Terra Tempo: Ice Age Cataclysm!, by David Shapiro

Terra Tempo: Ice Age Cataclysm!, by David Shapiro (illustrated by Christopher Herndon with color by Erica Melville; Craigmore Creations, 2010) is a time travel graphic novel in which three kids use a magical map to travel back to the end of the Ice Age in North America, just in time to watch Glacial Lake Missoula break through its ice dam.  It's essentially a science lesson nestled within an adventure story--the intent of the book is to instruct, and indeed it's a clearly presented look at a fascinating moment in time.

Twins Jenna and Caleb find the great uncle's mysterious travel journal that seems to contain instructions for time travel, along with a map showing the Missoula flood.  Along with a third kid, Ari (keenly interested in Ice Age fauna), they follow the directions....and they work. Now the kids must keep from being eaten by the local fauna, with the help of a friendly Thunderbird, who flies them over the landscape, giving them a chance to see the lake, and its flood, from a wonderfully unique perspective.

The illustrations are lovely, and engrossing; the adventures of the kids somewhat less so.  However, because the story is punctuated with didactic intrusions, it doesn't flow all that smoothly as fiction.  I don't mind learning through fiction, but the balance felt a bit off to me here...It didn't help that the great uncle's journal contained important bits of information conveyed in forced rhyme.

At one point, toward the end, the kids see a village from the air, right in the path of the flood, and I was hopeful that some honest to goodness Story would happen (as opposed to sight-seeing and occasionally menacing fauna), but nothing more comes of it.

Sort answer--this would be an invaluable tool to use in introducing kids to the end of the Ice Age.  It is beautifully illustrated, and the subject is interesting.  But it's not one to necessarily offer your kid who loves graphic novels for their stories.

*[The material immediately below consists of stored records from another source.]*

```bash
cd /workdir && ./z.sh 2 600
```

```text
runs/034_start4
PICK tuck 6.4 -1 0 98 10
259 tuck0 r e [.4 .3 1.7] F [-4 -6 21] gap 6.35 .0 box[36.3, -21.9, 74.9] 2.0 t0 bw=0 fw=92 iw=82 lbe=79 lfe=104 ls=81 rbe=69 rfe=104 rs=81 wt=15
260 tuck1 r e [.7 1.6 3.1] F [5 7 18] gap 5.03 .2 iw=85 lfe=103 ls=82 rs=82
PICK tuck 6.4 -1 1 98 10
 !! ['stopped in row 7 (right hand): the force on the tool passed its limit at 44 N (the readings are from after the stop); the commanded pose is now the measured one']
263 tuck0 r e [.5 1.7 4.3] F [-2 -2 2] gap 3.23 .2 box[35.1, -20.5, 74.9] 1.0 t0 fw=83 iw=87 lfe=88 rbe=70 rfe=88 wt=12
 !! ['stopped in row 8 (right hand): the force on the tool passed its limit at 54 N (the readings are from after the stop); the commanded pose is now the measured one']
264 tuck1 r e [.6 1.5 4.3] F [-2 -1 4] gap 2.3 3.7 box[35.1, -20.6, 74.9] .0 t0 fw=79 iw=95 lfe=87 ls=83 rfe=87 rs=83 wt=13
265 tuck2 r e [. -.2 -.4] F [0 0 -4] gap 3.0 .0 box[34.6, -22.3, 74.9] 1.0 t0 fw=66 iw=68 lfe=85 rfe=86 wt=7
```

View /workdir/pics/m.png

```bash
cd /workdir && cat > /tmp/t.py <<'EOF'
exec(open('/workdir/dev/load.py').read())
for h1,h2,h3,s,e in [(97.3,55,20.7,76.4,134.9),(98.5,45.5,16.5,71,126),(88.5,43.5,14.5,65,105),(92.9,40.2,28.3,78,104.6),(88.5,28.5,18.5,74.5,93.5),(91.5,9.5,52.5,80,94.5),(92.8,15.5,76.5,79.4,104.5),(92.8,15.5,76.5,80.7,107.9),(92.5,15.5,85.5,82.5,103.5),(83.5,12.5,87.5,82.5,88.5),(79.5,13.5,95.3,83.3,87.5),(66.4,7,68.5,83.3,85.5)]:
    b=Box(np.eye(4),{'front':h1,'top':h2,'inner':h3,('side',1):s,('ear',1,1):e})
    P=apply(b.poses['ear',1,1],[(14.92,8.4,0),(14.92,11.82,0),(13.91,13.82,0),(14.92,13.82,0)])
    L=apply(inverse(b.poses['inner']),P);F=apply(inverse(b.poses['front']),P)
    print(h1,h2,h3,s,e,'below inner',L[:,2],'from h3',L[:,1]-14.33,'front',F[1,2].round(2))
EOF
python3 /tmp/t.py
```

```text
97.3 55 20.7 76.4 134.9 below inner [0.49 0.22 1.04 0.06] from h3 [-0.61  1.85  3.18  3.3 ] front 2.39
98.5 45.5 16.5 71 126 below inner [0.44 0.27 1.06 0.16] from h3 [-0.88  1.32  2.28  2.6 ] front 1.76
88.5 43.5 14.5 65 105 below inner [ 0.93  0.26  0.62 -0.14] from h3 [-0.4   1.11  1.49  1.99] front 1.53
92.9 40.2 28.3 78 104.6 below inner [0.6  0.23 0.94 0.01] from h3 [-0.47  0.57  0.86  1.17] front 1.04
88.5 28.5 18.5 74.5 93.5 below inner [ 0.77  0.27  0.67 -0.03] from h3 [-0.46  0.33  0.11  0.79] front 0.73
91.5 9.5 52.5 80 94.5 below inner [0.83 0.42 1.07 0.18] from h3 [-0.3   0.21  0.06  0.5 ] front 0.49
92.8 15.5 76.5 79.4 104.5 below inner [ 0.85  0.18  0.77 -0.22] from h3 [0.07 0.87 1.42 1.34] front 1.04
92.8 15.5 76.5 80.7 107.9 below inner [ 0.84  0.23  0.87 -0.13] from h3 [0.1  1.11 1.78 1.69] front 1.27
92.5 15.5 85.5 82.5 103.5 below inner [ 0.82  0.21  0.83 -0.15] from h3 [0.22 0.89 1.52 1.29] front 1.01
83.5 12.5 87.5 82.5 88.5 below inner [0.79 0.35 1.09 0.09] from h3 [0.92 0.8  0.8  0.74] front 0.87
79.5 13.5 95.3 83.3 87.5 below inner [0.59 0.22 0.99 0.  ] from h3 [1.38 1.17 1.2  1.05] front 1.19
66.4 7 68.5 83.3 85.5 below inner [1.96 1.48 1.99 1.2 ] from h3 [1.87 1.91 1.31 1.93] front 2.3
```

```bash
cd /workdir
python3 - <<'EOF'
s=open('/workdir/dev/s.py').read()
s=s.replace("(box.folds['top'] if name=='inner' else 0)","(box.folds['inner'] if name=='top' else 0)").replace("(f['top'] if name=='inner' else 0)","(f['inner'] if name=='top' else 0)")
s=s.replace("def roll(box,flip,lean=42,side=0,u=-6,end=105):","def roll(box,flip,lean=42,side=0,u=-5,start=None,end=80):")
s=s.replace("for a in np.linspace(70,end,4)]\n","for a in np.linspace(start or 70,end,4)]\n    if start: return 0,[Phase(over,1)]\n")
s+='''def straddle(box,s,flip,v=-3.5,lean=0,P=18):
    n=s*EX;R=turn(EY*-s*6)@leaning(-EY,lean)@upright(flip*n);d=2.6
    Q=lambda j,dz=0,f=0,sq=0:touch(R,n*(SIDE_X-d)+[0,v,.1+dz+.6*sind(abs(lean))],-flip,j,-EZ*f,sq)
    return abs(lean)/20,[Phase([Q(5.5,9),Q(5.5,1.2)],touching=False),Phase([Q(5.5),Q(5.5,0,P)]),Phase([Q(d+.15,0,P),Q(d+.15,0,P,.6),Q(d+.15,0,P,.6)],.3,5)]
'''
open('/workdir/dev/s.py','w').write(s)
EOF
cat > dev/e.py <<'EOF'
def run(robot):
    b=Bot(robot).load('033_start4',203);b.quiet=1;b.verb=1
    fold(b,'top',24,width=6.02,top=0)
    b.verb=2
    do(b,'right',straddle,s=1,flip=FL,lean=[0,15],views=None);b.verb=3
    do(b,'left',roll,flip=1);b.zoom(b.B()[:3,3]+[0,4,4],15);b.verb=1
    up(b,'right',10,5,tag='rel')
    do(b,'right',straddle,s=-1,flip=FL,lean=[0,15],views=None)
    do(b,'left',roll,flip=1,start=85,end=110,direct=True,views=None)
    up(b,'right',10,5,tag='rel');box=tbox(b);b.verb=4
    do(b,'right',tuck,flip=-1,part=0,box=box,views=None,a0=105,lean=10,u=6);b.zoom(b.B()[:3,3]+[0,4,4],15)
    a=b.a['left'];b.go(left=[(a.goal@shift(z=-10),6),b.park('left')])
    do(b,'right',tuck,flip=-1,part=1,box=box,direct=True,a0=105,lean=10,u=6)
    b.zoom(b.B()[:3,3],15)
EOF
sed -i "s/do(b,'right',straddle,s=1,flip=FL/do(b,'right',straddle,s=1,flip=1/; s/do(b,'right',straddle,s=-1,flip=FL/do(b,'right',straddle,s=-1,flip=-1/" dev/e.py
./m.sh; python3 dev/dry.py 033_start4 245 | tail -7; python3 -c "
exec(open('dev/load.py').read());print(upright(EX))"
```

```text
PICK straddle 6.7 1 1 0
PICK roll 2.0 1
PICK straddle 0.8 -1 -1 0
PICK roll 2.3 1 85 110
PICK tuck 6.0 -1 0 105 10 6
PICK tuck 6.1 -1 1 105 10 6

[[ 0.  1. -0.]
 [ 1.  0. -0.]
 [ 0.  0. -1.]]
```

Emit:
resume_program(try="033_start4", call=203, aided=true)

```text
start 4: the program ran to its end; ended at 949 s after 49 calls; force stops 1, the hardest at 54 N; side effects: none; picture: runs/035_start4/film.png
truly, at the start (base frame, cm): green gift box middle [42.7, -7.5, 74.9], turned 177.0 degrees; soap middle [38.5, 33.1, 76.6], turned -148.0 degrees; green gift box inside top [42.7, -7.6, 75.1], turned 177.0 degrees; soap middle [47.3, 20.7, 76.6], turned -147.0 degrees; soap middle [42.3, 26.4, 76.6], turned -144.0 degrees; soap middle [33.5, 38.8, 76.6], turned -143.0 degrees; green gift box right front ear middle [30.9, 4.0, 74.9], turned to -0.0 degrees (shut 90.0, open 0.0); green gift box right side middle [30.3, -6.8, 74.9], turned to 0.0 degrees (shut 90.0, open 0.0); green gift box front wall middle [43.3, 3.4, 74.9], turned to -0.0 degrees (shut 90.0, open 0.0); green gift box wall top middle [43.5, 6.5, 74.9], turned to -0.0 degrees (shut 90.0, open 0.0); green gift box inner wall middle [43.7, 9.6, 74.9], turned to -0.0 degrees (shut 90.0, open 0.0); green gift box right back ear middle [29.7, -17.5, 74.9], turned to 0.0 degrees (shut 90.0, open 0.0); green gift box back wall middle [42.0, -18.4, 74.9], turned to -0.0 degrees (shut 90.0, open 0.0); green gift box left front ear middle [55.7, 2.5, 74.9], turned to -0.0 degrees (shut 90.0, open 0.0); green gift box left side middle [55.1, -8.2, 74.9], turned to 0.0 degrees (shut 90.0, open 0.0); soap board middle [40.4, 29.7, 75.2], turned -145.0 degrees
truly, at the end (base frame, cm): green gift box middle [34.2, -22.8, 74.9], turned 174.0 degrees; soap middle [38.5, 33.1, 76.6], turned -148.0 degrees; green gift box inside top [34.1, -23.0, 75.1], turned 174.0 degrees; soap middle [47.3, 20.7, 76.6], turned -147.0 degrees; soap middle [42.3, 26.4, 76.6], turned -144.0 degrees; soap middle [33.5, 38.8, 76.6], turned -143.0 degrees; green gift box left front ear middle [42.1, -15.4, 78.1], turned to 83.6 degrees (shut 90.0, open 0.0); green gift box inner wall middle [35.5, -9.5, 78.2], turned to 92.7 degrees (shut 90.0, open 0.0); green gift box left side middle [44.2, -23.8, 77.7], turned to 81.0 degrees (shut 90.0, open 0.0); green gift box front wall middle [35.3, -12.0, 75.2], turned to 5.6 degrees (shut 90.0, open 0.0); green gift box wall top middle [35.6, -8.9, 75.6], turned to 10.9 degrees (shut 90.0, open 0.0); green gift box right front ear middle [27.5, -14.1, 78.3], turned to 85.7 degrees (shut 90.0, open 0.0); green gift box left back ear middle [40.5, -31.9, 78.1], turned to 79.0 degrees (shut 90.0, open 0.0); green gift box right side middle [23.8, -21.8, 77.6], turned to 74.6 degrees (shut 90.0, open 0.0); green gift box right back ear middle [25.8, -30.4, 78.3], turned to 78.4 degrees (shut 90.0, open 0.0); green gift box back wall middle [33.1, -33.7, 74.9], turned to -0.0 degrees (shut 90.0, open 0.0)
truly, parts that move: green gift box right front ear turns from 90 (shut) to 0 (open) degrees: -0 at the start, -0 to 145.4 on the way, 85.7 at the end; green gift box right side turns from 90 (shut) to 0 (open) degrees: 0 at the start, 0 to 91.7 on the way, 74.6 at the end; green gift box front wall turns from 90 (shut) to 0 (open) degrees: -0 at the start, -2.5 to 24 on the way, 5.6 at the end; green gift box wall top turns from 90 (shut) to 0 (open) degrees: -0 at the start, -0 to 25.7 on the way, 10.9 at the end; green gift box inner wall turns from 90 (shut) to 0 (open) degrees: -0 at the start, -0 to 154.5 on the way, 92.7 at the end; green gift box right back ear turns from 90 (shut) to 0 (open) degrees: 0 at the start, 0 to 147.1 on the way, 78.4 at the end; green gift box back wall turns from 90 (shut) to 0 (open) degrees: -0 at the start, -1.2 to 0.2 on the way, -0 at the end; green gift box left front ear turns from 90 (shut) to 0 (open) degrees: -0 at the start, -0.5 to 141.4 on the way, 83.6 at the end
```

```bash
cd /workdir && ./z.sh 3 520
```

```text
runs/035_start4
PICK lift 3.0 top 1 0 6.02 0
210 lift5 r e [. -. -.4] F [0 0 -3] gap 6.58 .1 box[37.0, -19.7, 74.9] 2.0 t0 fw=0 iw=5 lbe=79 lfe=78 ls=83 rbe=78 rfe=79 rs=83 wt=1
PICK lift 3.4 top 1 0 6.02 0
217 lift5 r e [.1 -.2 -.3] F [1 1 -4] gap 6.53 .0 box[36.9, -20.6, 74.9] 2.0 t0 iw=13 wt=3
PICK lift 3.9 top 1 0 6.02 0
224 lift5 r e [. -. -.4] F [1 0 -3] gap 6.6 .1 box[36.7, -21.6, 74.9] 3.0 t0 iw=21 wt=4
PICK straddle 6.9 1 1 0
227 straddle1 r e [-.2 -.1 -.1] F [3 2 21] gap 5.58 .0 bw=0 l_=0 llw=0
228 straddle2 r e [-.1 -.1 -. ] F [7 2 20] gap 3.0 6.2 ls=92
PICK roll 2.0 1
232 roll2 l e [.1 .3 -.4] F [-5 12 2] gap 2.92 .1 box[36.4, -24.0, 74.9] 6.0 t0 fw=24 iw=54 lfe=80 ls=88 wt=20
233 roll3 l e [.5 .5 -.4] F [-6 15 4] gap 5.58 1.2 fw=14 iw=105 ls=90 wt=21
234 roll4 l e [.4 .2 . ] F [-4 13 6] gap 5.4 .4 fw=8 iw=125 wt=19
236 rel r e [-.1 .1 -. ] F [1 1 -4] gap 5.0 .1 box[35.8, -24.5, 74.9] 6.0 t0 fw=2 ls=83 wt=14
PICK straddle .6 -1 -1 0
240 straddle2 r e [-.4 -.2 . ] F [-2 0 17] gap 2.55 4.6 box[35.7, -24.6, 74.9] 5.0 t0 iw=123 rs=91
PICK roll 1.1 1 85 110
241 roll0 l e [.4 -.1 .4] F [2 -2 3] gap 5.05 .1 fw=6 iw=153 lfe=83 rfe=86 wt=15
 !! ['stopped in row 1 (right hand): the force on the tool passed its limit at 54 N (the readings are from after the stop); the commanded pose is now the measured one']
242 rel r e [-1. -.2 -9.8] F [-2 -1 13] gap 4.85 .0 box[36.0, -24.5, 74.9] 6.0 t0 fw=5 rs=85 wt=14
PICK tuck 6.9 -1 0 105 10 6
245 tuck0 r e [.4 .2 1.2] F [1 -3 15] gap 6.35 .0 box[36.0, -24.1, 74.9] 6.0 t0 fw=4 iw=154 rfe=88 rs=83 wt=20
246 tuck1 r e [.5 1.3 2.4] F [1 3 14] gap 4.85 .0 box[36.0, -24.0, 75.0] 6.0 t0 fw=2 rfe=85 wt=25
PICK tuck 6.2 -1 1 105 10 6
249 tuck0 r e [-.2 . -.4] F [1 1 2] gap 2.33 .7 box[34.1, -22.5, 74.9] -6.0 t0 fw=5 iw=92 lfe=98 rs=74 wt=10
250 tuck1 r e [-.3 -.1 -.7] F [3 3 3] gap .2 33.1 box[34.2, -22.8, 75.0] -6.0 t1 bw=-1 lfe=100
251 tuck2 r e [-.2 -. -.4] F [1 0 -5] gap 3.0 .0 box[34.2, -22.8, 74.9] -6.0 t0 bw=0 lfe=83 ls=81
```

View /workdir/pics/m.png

That being said, this one might not have worked that well for my particular family because we have watched Mystery of the Megaflood a gazillion times because that's the sort of kid my oldest is...so I think I'll get hold of the second book, The Four Corners of Time.  We know a lot less about the Cretaceous Period on the Colorado Plateau, and the good thing about visually appealing graphic novels like this is that they will be read by the aforementioned picky reader kid, even if they are not passionately loved.

2 comments:

  1. I'm going to check this one out. My expectations will be realistic, thanks to your review.